ELOGIO FÚNEBRE A TIO JOÃOZINHO
João Alves, de seu nome de casa, Nhô Djonsinho, epíteto que deu nome à rua onde morava, na Achada Santo António, de há 50 anos, natural da Ilha do Fogo, nascido a 06 de Abril de 1924, despede-se, é como se nos tivesse oferecido uma derradeira arcada longa, longa de 88 anos de melodias, de harmonias, de desarmonias, de consonâncias divertidas em “Dó Maior” e de chagas dolentes em “Si menor” e de ânsias futuristas em “Sol Maior”. Deixou-nos o mestre do violino, o pai, o cidadão, o amigo, o pedreiro de tantas pedras talhadas e de tantas paredes erguidas neste chão Pátrio.
Ele, João Alves, último da linhagem do meu falecido pai, acaba de nos deixar, para, na constelação dos grandes brilhar como aqueles cuja obra transcende os limites territoriais das ilhas que os viu nascer. A obra de João Alves é um rico testemunho de como se constrói e se protege uma família, de como se tutela os tomados e educados como filhos, de como se cultiva a benquerença.
Nhô Djonzinho Alves está no epicentro dos êxitos que marcaram e produziram a contemporaneidade do panorama musical caboverdiano. Músico, violinista com mãos de pedreiro, profissão que sempre abraçou com igual competência, que, de dia, de ferramenta em punho construía moradias, à tardinha ensaiava melodias, dando corpo à música com o violino que o acompanhou há vários anos e, aos fins-de-semana, animava os sítios onde era chamado a actuar. Para Nhô Djonsinho, a música representava um estado de espírito, mas ao mesmo tempo uma sabedoria que, com mestria soube tocar a alma dos filhos e de todos aqueles que compartiam dessa escola de virtudes.

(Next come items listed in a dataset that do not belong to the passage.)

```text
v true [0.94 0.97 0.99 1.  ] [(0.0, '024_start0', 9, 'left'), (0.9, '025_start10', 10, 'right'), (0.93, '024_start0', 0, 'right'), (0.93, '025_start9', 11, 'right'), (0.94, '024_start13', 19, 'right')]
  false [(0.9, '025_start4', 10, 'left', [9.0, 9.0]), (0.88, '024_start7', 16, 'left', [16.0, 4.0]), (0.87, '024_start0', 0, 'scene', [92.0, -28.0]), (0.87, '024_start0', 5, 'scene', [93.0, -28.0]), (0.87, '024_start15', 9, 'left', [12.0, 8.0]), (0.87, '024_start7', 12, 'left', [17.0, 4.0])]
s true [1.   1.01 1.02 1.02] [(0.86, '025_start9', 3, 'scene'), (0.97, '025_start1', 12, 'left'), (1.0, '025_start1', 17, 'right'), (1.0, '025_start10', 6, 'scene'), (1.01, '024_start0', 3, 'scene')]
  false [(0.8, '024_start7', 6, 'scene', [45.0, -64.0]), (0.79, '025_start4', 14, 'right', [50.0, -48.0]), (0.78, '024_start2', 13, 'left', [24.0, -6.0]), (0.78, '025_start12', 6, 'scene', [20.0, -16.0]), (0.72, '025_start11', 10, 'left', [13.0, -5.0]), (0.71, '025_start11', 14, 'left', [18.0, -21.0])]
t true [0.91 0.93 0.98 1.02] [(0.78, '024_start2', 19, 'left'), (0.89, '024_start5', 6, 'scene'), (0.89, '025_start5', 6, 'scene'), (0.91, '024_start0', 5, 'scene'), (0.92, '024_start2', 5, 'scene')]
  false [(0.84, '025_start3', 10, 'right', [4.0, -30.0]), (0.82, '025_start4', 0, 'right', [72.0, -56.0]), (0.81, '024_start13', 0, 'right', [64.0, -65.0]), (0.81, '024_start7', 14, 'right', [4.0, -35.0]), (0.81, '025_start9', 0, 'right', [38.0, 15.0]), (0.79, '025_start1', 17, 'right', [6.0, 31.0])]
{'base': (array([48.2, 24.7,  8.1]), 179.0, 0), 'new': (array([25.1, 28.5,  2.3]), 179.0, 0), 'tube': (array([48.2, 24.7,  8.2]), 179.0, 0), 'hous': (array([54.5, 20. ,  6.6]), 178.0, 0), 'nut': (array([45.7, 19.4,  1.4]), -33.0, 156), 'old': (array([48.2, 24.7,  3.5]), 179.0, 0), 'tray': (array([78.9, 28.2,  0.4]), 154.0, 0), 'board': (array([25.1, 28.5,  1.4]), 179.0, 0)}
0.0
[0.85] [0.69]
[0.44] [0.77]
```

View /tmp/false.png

No momento da morte de um grande, sentimo-nos demasiado pequenos para compreender e explicar a humildade, a tolerância e a grandeza de espírito dos homens de bem, acontecimento que neste momento se celebra. Contudo, somos suficientemente adultos para nunca esquecer deste ícone vivo e do legado a nós deixado, porque de grandeza humana e universal.
A memória de João Alves, do Tio Djonzinho, fixa-se no rosto da letra que dá nome à sua rua, e, fixa-se, também, para todo o sempre, na sua carreira musical, fazendo da música uma arma da continuidade do imprescindível ao sustento da identidade de um povo, mas também um instrumento de promoção da música e da civilidade e da promoção dos valores da cultura nacional. Por isso tudo, por tudo o que fizeste, construíste e nos deixaste, atrevo-me a dizer com toda a classe, provaste como se conquista o “ Mestrado na Universidade da Vida”.
Meu caro amigo, meu tio, meu artista, meu inspirador. Nada disseste. Não disseste se “Vais Voltar” para uma “Tocatina de Domingo” à varanda fresca da tua casa, ou para me contares as histórias antigas, as de como meteste os meninos no Lá-Mi-Ré da arte de criar arte.
Partiste com a idade do teu primo irmão, meu pai, 88 anos, de forma serena, deixando-nos mais tristes, mais sós e mais órfãos, mas, ao mesmo tempo, mais fortes, mais homens! Seremos, pois, na partitura das nossas vidas e da nossa indefectível consanguinidade, os novos maestros, os donos de mão segura do teu exemplo, como forma de honrar a tua memória.
Meu caro amigo, meu tio, meu mestre, meu artista, meu inspirador, se eu tivesse o engenho e a arte dir-te-ia coisas ainda mais lindas do que estas arrancadas do canteiro destroçado do meu peito.
Lembrando uma das tuas singulares arcadas e, orando, pediria ao “Senhor para escutar a minha prece”, dizendo-lhe que estamos aqui para nos despedirmos de ti. Dizendo-lhe que a suavidade da tua alma merece as honras e as excelências do paraíso que te acolherá.
Estamos todos, dizendo-te, num curto adeus de sonoridades, que ouviremos as tuas melodias para que a tristeza se converta num fio de esperanças novas e de dias cheios de ventura e de fraternidade.
Descansa em paz, no reino do Senhor, disse a Igreja de Deus, e na paz dos poetas, cantores, criadores de boniteza e de embalos, dir-te-emos. Até sempre.